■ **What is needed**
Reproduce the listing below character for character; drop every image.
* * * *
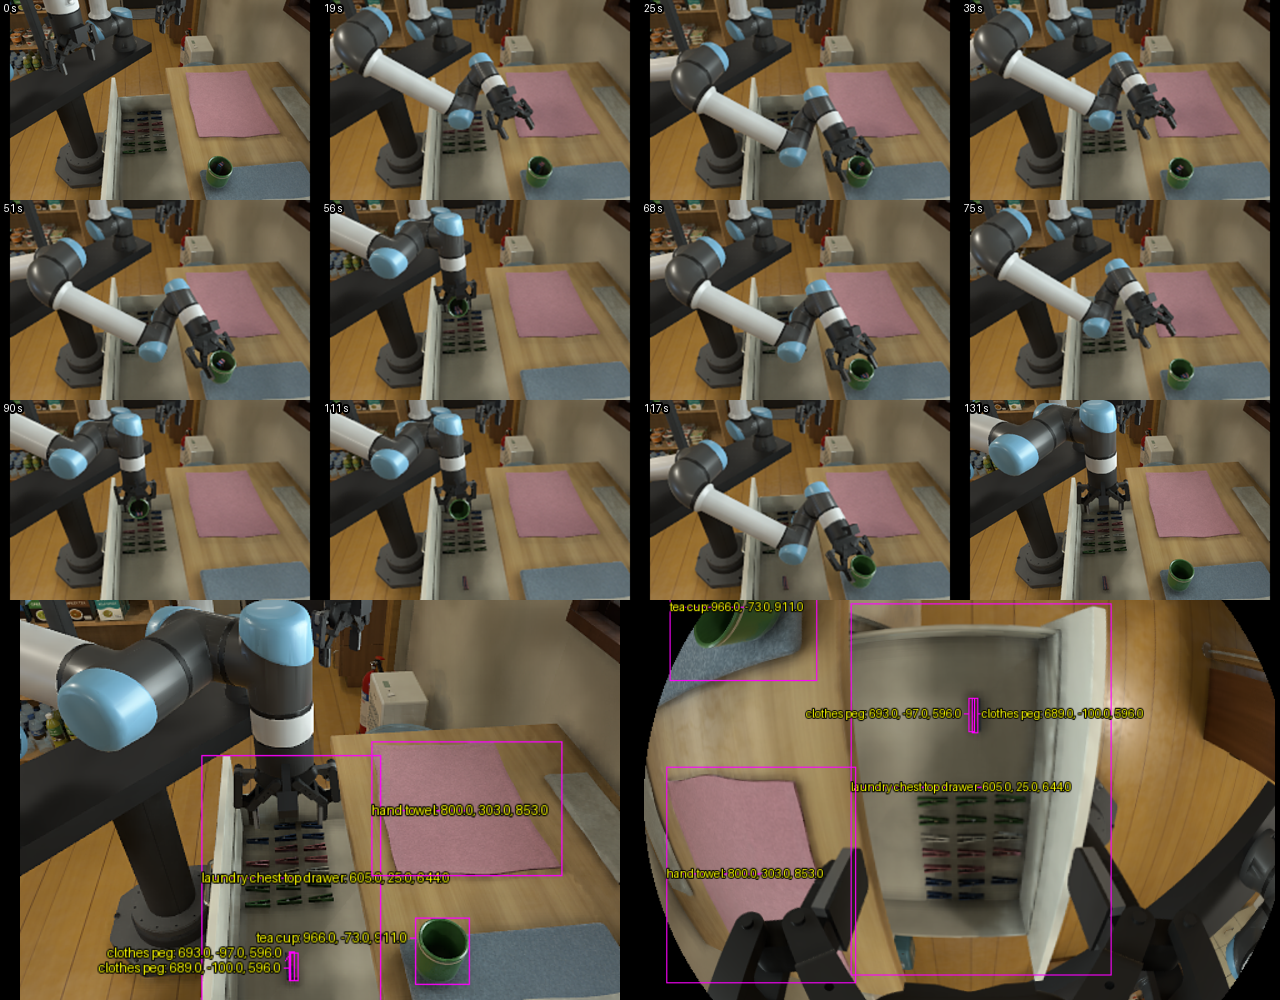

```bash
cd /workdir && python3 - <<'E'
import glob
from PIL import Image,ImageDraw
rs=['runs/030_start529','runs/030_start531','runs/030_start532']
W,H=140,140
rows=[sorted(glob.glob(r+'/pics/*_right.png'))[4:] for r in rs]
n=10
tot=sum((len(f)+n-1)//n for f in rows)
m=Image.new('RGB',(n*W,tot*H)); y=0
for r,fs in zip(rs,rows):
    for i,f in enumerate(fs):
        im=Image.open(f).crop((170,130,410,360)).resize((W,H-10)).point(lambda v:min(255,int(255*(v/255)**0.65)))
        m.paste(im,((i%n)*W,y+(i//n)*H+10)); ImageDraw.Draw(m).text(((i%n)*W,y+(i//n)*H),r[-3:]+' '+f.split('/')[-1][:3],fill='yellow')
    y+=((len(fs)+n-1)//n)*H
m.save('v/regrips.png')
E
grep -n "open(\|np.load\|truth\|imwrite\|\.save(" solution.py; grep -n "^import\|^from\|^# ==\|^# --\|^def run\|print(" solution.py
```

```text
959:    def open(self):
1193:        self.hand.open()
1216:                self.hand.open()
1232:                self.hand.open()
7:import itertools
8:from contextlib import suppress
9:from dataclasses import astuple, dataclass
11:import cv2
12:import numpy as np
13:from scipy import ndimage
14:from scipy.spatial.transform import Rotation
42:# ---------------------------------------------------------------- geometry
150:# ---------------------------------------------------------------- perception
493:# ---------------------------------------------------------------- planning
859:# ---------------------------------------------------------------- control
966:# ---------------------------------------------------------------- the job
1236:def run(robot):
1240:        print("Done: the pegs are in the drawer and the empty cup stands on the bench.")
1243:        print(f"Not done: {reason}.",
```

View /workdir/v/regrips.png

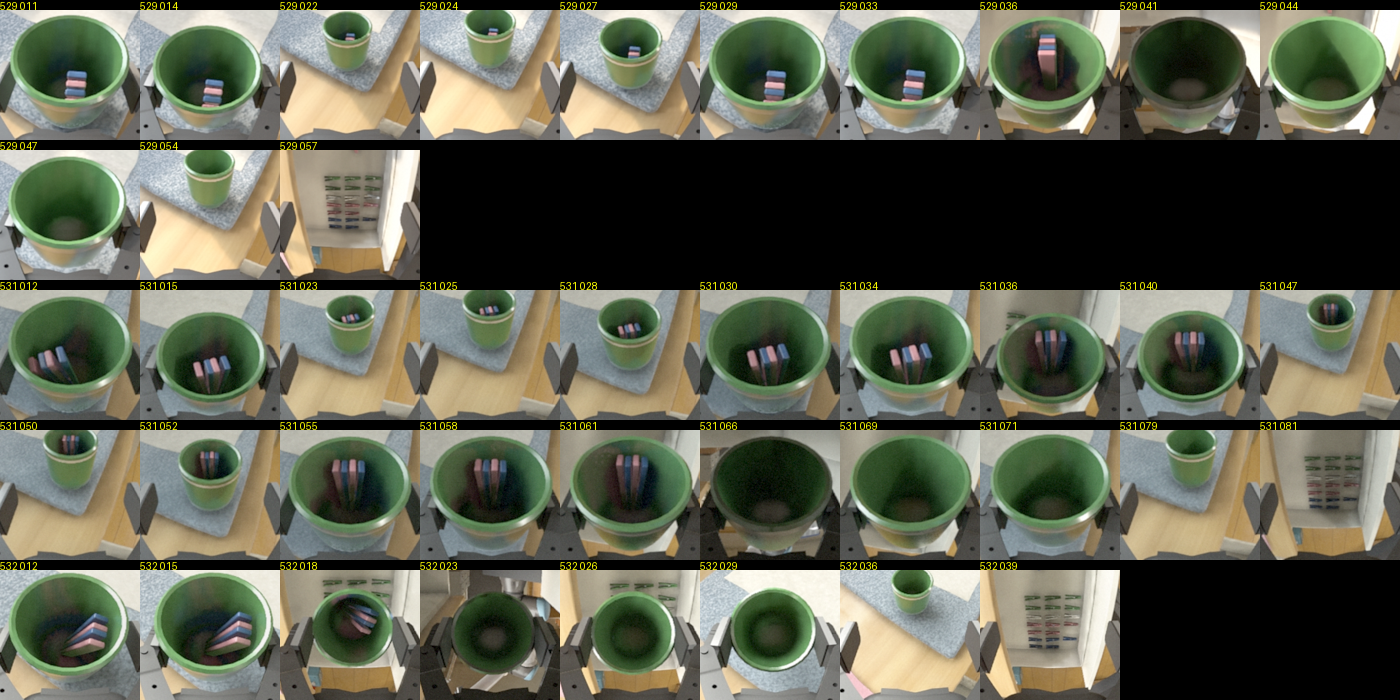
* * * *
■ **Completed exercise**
```bash
cd /workdir && python3 - <<'E'
import glob
from PIL import Image,ImageDraw
rs=['runs/030_start529','runs/030_start531','runs/030_start532']
W,H=140,140
rows=[sorted(glob.glob(r+'/pics/*_right.png'))[4:] for r in rs]
n=10
tot=sum((len(f)+n-1)//n for f in rows)
m=Image.new('RGB',(n*W,tot*H)); y=0
for r,fs in zip(rs,rows):
    for i,f in enumerate(fs):
        im=Image.open(f).crop((170,130,410,360)).resize((W,H-10)).point(lambda v:min(255,int(255*(v/255)**0.65)))
        m.paste(im,((i%n)*W,y+(i//n)*H+10)); ImageDraw.Draw(m).text(((i%n)*W,y+(i//n)*H),r[-3:]+' '+f.split('/')[-1][:3],fill='yellow')
    y+=((len(fs)+n-1)//n)*H
m.save('v/regrips.png')
E
grep -n "open(\|np.load\|truth\|imwrite\|\.save(" solution.py; grep -n "^import\|^from\|^# ==\|^# --\|^def run\|print(" solution.py
```

```text
959:    def open(self):
1193:        self.hand.open()
1216:                self.hand.open()
1232:                self.hand.open()
7:import itertools
8:from contextlib import suppress
9:from dataclasses import astuple, dataclass
11:import cv2
12:import numpy as np
13:from scipy import ndimage
14:from scipy.spatial.transform import Rotation
42:# ---------------------------------------------------------------- geometry
150:# ---------------------------------------------------------------- perception
493:# ---------------------------------------------------------------- planning
859:# ---------------------------------------------------------------- control
966:# ---------------------------------------------------------------- the job
1236:def run(robot):
1240:        print("Done: the pegs are in the drawer and the empty cup stands on the bench.")
1243:        print(f"Not done: {reason}.",
```

View /workdir/v/regrips.png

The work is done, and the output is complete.